Parents have been asking this question for centuries? Why does their sweet -butter would not melt in their mouth’ baby turn into a destructive, defiant and temper-throwing toddler? The answer is simple – the child’s brain is developing and they are seeing their world through different eyes. An eighteen-month old has no way of knowing what is right or wrong and no way of knowing what will hurt them and what is safe. The role of the parents is to educate their child and help them to grow.
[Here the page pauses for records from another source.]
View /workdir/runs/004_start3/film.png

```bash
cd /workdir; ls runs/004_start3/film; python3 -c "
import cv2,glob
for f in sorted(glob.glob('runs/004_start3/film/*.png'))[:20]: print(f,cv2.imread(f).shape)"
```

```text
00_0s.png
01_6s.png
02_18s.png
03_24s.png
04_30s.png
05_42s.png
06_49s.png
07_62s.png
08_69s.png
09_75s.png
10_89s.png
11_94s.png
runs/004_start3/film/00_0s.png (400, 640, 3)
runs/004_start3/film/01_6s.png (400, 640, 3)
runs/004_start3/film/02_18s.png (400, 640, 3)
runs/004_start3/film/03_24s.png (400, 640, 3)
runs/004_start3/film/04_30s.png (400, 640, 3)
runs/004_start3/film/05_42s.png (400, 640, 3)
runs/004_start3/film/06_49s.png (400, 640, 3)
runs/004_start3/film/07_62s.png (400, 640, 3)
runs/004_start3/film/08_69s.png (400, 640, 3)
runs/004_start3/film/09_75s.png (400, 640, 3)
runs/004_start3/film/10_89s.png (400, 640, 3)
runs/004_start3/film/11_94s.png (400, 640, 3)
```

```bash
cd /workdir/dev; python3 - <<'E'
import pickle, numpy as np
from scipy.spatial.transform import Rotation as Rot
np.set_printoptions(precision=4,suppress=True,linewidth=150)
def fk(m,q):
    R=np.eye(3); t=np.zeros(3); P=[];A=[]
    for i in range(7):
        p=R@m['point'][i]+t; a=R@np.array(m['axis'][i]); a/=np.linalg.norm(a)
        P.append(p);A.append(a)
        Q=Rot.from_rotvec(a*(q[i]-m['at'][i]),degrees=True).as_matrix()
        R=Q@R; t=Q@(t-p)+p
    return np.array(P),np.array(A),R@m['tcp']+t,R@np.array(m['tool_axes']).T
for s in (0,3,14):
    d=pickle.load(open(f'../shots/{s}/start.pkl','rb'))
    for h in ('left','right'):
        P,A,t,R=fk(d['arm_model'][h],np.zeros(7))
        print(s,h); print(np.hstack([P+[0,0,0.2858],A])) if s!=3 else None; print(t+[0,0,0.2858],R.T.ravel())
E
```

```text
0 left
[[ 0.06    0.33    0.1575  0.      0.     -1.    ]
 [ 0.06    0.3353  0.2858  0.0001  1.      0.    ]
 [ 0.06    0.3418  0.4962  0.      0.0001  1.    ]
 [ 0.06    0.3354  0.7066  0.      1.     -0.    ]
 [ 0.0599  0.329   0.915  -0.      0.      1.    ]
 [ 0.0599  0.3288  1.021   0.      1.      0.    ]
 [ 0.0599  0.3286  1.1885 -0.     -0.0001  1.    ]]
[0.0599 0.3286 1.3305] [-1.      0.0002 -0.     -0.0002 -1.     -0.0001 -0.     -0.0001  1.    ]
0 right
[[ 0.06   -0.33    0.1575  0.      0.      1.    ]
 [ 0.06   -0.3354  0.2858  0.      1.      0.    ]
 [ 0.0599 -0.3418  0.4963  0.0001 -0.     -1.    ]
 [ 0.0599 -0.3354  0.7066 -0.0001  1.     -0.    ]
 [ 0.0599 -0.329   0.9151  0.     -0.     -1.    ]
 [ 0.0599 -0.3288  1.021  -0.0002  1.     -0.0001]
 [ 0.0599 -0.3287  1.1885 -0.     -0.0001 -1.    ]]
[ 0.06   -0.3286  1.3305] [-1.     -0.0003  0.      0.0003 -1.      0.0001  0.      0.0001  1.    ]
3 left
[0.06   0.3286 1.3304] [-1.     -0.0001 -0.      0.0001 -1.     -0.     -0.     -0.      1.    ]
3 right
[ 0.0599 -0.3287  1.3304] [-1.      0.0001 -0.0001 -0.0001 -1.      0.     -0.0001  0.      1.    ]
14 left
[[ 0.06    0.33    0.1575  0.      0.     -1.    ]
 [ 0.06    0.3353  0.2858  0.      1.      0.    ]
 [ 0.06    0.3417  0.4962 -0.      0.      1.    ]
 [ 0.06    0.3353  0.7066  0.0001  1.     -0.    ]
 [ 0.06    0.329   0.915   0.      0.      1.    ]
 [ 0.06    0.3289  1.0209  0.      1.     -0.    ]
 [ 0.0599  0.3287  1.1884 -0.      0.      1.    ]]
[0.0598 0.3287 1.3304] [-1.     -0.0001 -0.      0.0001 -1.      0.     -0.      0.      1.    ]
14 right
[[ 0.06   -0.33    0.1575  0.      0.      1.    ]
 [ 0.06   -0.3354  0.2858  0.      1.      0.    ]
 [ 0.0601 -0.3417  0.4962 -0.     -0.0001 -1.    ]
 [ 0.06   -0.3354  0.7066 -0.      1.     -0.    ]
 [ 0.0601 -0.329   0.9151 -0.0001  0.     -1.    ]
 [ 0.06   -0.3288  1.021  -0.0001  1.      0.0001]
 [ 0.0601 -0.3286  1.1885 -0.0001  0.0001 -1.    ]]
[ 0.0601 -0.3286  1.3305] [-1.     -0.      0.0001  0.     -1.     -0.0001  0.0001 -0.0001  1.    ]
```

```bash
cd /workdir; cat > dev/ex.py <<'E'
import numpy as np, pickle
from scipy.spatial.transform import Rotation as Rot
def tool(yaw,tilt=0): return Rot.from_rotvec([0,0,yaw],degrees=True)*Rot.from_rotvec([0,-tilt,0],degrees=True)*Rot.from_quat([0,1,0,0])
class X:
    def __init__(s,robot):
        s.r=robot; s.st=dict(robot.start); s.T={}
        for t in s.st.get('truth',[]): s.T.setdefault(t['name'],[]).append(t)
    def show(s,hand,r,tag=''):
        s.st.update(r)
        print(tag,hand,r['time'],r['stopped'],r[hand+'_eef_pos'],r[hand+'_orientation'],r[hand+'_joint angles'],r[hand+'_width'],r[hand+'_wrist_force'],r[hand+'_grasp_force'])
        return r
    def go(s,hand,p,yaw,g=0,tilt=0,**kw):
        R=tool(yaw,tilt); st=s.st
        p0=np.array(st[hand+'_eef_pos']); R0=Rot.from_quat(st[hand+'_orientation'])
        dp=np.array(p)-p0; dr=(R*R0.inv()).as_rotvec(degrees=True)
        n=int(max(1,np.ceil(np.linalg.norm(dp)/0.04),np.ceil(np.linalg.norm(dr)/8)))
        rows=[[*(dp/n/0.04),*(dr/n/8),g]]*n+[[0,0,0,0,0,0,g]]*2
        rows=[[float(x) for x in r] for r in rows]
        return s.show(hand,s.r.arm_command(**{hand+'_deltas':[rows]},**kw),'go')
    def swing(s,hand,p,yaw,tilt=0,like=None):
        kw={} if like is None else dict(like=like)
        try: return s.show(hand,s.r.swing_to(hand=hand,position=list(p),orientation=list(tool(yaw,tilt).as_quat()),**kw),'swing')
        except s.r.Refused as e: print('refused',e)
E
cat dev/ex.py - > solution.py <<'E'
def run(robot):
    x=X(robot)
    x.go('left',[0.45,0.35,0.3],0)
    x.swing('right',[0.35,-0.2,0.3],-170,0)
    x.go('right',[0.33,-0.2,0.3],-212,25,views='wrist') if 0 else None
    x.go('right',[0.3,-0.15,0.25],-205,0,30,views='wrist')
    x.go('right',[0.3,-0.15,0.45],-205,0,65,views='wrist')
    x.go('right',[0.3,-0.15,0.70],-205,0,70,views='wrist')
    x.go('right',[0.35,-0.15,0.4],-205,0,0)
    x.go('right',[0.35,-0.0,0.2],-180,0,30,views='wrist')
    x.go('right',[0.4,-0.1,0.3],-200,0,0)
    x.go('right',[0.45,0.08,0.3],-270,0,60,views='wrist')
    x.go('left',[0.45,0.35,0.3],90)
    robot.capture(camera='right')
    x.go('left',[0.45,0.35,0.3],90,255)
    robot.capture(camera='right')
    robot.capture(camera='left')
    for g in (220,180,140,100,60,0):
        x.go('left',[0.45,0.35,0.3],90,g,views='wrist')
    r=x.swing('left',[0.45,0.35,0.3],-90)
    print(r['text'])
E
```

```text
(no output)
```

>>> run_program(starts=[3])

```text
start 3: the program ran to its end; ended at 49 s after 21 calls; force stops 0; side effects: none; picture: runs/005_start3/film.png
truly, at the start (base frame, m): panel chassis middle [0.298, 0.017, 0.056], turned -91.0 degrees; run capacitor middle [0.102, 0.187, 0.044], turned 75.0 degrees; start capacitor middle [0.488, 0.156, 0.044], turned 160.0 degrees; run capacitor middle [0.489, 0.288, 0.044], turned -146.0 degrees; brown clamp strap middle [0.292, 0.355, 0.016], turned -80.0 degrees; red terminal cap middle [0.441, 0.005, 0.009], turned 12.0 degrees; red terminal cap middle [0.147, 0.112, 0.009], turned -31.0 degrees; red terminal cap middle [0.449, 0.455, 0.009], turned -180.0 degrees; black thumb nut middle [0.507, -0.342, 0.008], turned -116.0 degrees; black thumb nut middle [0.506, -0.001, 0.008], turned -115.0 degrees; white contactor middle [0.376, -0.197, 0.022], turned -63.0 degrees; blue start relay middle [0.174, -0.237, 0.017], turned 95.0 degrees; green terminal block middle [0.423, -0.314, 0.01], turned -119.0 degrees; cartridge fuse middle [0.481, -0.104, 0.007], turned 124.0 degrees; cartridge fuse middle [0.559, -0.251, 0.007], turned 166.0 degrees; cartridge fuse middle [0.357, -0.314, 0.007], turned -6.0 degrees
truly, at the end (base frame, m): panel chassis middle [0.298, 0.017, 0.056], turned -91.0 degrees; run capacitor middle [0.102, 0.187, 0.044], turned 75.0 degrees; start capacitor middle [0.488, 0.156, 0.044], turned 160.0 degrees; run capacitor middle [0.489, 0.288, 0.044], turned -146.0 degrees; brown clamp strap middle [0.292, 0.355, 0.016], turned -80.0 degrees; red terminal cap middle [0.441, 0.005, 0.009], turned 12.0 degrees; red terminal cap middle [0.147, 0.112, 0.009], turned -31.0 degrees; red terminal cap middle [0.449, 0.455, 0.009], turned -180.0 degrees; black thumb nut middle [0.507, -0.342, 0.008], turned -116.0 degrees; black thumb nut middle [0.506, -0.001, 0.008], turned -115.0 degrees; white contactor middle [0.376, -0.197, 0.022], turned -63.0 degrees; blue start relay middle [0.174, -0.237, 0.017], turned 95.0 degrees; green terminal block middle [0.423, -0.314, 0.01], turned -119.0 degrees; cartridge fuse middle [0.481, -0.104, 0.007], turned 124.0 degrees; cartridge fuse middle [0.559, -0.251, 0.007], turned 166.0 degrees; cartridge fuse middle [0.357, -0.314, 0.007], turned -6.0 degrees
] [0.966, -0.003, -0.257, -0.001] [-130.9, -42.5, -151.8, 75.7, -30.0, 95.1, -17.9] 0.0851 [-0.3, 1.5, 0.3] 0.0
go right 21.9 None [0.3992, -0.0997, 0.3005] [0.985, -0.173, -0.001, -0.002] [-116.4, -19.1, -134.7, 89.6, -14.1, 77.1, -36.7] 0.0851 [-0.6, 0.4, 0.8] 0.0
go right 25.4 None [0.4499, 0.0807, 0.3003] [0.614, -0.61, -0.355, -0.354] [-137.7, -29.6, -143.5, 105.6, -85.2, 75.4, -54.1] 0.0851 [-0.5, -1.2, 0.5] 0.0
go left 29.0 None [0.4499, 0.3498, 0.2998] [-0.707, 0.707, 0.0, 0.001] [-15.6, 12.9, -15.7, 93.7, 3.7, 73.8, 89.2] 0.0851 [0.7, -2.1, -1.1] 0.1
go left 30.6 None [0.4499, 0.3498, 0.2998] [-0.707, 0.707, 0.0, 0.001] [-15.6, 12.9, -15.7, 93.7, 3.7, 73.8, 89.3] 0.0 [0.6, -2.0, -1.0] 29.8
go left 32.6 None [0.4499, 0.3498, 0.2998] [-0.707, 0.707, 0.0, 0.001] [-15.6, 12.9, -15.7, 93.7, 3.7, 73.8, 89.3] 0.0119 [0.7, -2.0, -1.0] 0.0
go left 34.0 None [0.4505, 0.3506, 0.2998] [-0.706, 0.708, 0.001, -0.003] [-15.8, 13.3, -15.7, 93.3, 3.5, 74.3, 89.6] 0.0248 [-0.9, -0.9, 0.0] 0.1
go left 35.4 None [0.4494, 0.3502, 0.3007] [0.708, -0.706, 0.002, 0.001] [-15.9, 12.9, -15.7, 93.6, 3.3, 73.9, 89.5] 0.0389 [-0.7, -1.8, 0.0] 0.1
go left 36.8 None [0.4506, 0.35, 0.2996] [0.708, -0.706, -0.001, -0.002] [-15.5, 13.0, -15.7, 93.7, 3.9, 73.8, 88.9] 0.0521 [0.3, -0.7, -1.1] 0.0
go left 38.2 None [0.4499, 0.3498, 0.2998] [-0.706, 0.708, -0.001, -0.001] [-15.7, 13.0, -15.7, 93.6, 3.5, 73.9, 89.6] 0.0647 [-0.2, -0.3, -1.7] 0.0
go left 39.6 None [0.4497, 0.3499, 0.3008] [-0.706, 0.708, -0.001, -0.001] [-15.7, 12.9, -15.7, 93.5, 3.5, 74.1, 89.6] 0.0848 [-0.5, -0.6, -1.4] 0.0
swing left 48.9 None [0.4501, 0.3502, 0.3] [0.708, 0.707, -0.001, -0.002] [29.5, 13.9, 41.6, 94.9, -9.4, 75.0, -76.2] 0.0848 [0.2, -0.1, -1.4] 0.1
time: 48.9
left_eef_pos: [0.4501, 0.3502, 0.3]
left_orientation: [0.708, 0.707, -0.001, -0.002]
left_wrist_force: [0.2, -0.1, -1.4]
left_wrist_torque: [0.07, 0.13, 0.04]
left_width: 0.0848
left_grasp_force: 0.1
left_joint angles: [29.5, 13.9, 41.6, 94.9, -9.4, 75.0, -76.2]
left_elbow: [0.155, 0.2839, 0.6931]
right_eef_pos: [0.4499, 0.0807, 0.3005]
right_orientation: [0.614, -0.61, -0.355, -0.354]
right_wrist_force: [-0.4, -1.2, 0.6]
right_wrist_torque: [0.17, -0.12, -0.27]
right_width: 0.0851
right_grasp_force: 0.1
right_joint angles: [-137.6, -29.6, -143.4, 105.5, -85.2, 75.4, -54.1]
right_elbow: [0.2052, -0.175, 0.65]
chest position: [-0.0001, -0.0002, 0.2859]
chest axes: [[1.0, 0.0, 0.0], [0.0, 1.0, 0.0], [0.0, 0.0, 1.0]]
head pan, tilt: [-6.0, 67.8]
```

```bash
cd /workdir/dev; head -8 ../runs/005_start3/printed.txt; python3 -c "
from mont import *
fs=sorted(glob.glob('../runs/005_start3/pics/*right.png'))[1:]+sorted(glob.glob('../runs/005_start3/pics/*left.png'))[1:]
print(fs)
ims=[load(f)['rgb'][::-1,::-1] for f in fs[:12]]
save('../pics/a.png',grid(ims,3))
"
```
A child who is throwing a temper tantrum in the middle of a store is not trying to cause a scene. They do not have the correct words to express themselves. To fully appreciate the frustration of a toddler, try to imagine yourself in a foreign country where nobody speaks your language. You are thirsty and you desperately want to quench your thirst. No matter how hard you try, you are unable to effectively communicate your needs and nobody can make heads or tails of what you want! It’s much the same for the toddler who is continually trying to figure out the big world and who is trying to communicate their needs in a world of adults who don’t speak their language.
Getting around the terrible twos
Parents cannot expect that their gorgeous infant will turn two and magically know what is expected of them. Parents must be willing to accept the fact that the Terrible Twos are not fiction and they are very real and their toddler will not become a happy, well-adjusted, well-mannered and responsible child if parents do not play their part.
The dreaded terrible twos are just as frustrating for the toddler as they are for their weary parents but parents must attempt to make the transition from infant to toddler as easy as possible. The golden rule of parenting toddlers is not to give in – ever! Once you give into their demands, you are setting a precedent that will continue. Don’t underestimate the stress of the stage and without a doubt, the terrible twos are demanding and challenging. Toddlers have an uncanny ability to sniff out any weakness and they’ll make demands when parents are at their weakest.
As with anything in life, being a parent to a toddler demands consistency and this means saying our own -NO! when needed. Not giving into the child throwing a tantrum in the middle of the shopping centre and basically taking the reins and showing the child (in no uncertain terms) that you are in charge!
Remember the most wilful of children are testing the waters and in their fight for independence, they want to see exactly what moms and dads will tolerate and what they won’t.
Tips for dealing with the dreaded Terrible Twos
- Establish a routine. With a routine in place the child will be given boundaries and will begin to understand what is accepted of them and what they can expect;
- Try to stay away from giving the toddler too many choices. The child is already confused and is trying to establish where and how they find into the world. If they are bombarded with endless choices, rather than just one or two – the toddler may become more frustrated.
- Walk away from temper tantrums and don’t give in! Look for positive ways that will help the child express themselves.
- Set limits and rules and follow through with them. Don’t bend the rules or give in because you don’t have the energy or you don’t want to disappoint the toddler. If you bend the rules once, you are again setting the wrong example and your smart and independent toddler will not forget.